- 3953 Okunma
- 1 Yorum
- 0 Beğeni
HAYALİ AŞK
İnsan bazen bir hayale inanır. Rüyasında bile yaşanmayacak bir aşka gönlünü kaptırır. Ressamların çizemediği, şairlerin anlatamadığı bir sevdayı yaşar. Aslında içine düştüğü durum kocaman bir yalandır. Dışarının onca gürültüsüne, sesine rağmen her şeyden sıyrılır, kendi içinde bir fırtınaya tutulur. Günlerini yaşanmamış, yaşanması imkânsız bir gönül işine feda eder. Gecelerde bu aşka pervane olur.
Her insanın ömründe en az bir defa yaşadığı bu durum sözlüklerde hayali aşk diye karşılık bulur. İnandırır kendini ve kendi dünyasını kendi eliyle mahveder. Her şey hayaldedir. Duygusal ama bir o kadar da sert esen rüzgâra kaptırır kendini. Oysa bu yelden ne hayal kahramanlarının vardır ne de çevrenin. Sadece insanın dar dünyasında yaşanır.

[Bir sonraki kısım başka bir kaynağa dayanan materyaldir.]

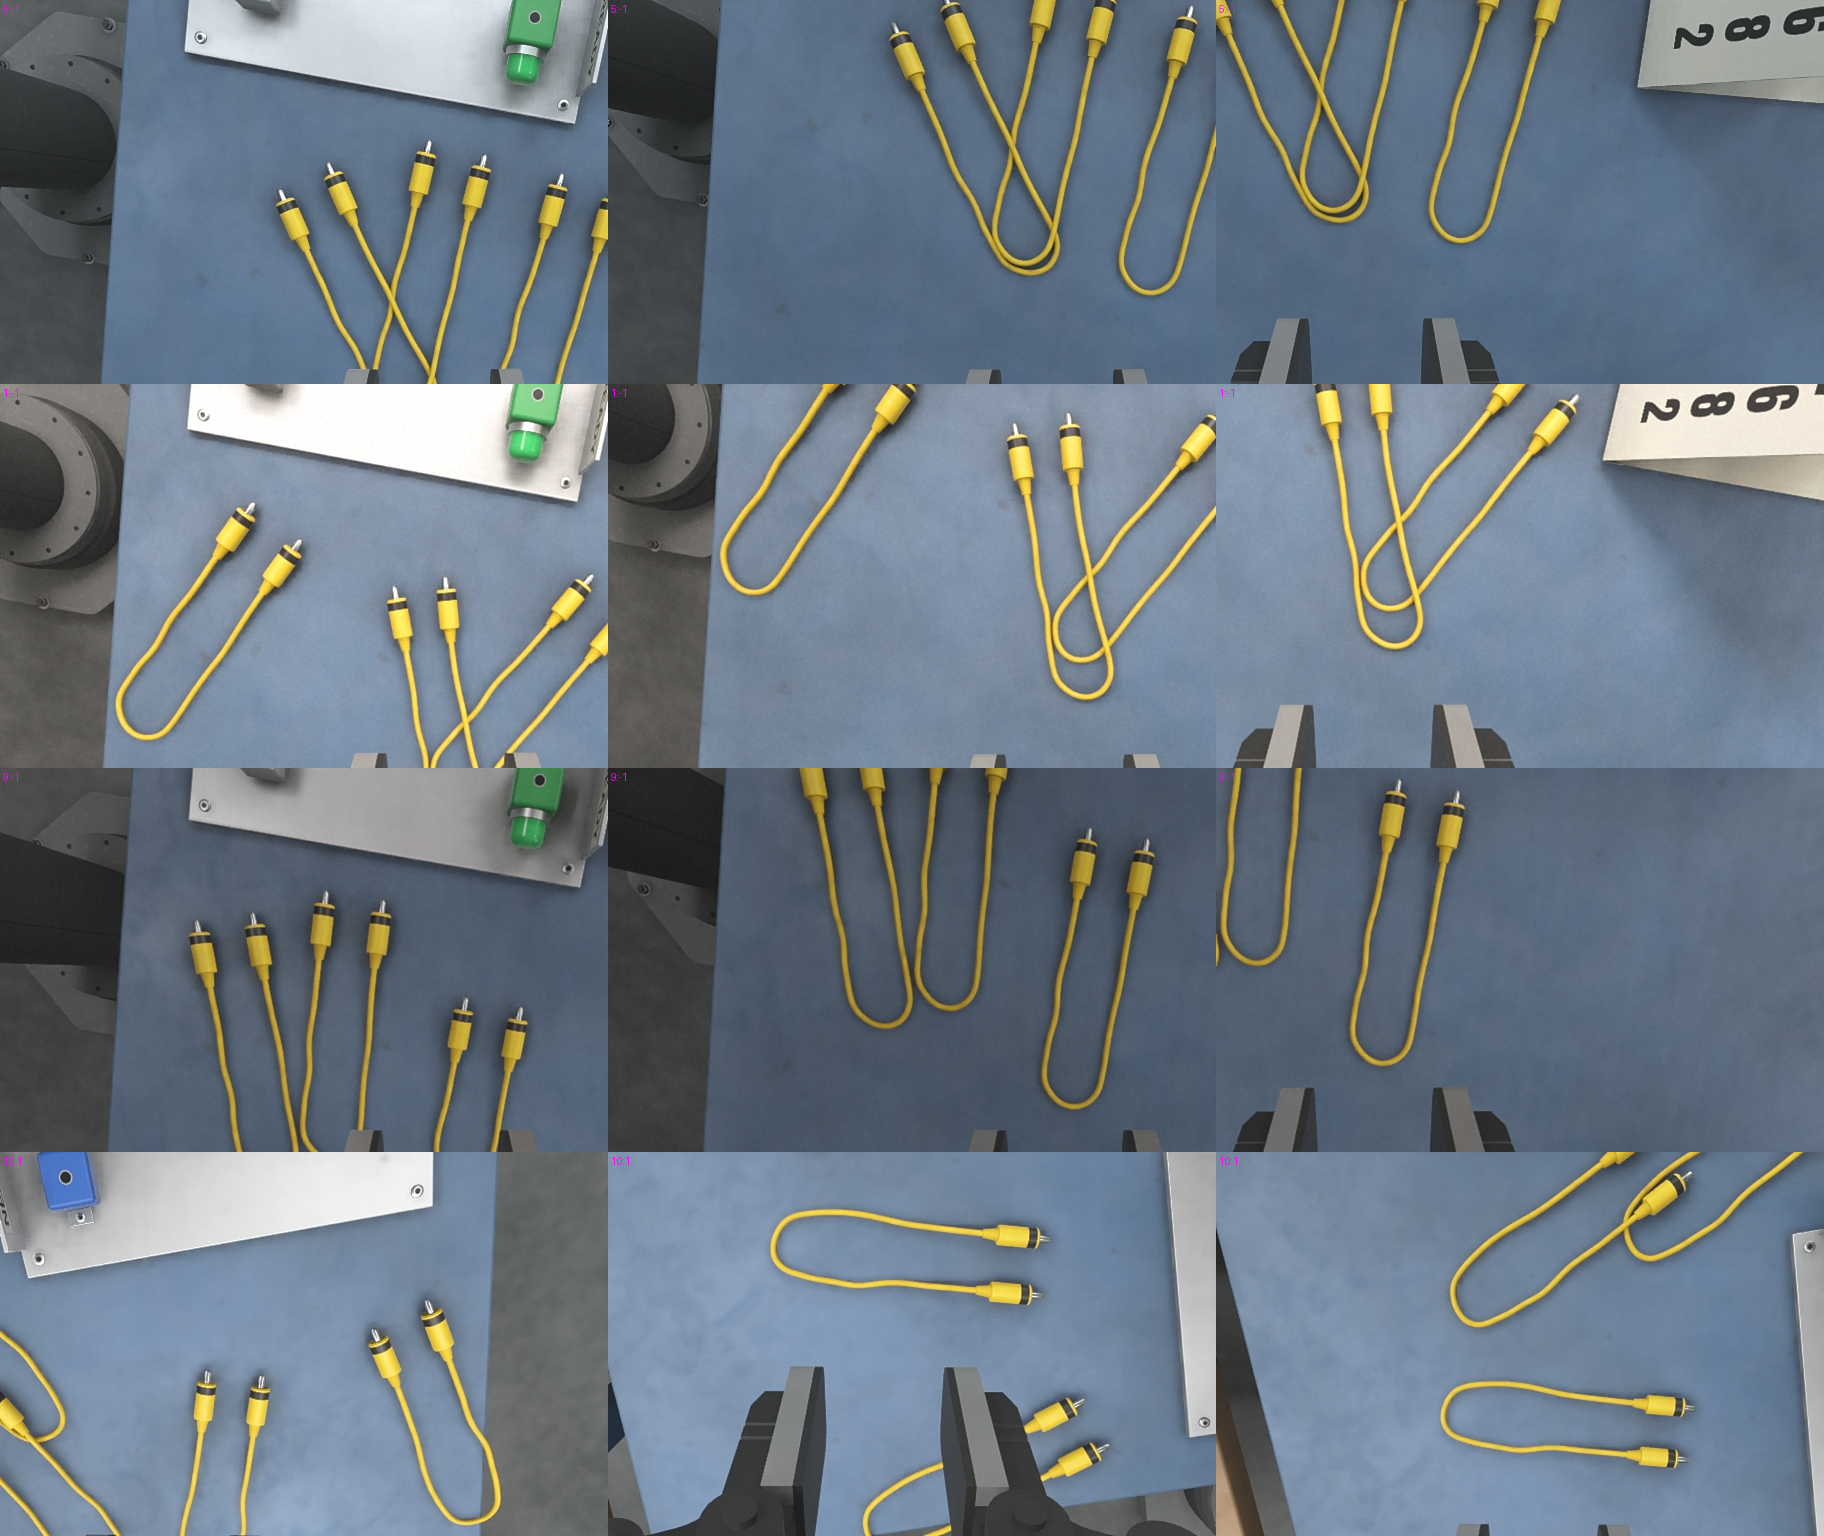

Kişi ne buna inanacak bir kimseyi ne de bunu dinletecek bir insanı bulabilir. Tozu dumana katarda anlatamaz derdini. Eğer az bir eli kalem tutuyorsa hemen kâğıda kaleme sarılır. Bir bir doldurmaya başlar sayfaları.
Teşhisi koymak gerekirse, aslında bu durum aynen şöyledir. Aşkın ilk belirtileri olan ve açılamayan bir sözün, konuşulamayan bir derdin ve ilan edilemeyen aşkın durumudur. Ancak tek farkı yaşanmamış ve yaşanması imkânsız olmasıdır. Çünkü kişi hayalinde bir kişilik oluşturur ve ona aşık olmaya başlar. Buradan şu çıkarılabilir tabi, hayalinde oluşturduğu bu kişiliği ilerleyen zamanlarda bir gömlek gibi insanların denemeye başlar. Ama velâkin bir türlü tutturamaz gömleğin dikişlerini. Ya dar gelir ya da bol gelir. Çünkü bu hayal karşıdakinden habersiz kurulmuştur. Beden ölçüsü alınmamıştır. Sonra keserek biçerek birilerinin üzerine oturtur belki ama hep bir yerleri eksik yâda fazla kalır.
İnsanlar hep mükemmeli ararlar. Düşünce dünyasında oluşturduğu bu hayalde aslında kişinin kendince mükemmelidir. Acizlik ve fakirlik sıfatını taşıyan insanoğlu da mükemmel olamayacağı için bu düşüncede bir yalandan ibaret olur. Bir türlü yerleştiremez kendince mükemmel olanı hiçbir insanoğlunun üzerine. Hep bir şeyleri es geçmeye başlar. Hataları görmemeye çalışır. Bu da kendi içinde oluşturduğu mükemmel insanı mükemmel aşkı feda etmesine yol açar. Böylece bir kısım hayallerden feragat eder.
Birde karşıdaki insanın mükemmeli vardır. Sen bir kısım şeyleri görmezden gelirsin fakat bu sefer karşıdaki sende kapatamayacağı açıkları görür. Olmazsa olmazları eksik kalır. Bu da karşıdaki kişi için mükemmele yakın olmadığın anlamına gelir. Senin gömleğin sıksa da karşıdakinin gömleği senin üzerinde sökülür ve patlak verir. Bu da bir kısım ayrılıklara yol açar.
O zaman demek ki insan bir hayale inanır ve ona uygun insan arar. Belli bir süre sonra denemekten eskiyen elbise yıpranır. Yani her gidende kaybettiği hayal parçaları yıpratır. Yıpranan elbise en sonunda birine giydirilir fakat ilk baştakinden hayli uzak olur. Bu da başta kurulan hayalin gerçekleşmesini imkânsız kılar.
Anlaşılıyor ki insan iç bir zaman kendi mükemmeline ulaşmaz. Sen ulaşsan bile karşıdaki ulaşamaz. Yani illa bir tarafı eksik kalır. Çekilen çile, sıkıntı ve ızdırapta insana kar kalır.
Sonuç olarak mükemmel aşk yoktur, sadece imkânlar dairesinde mükemmele yakın aşk vardır ve insanın hayalinde oluşturduğu aşk hiçbir zaman yaşanmaz.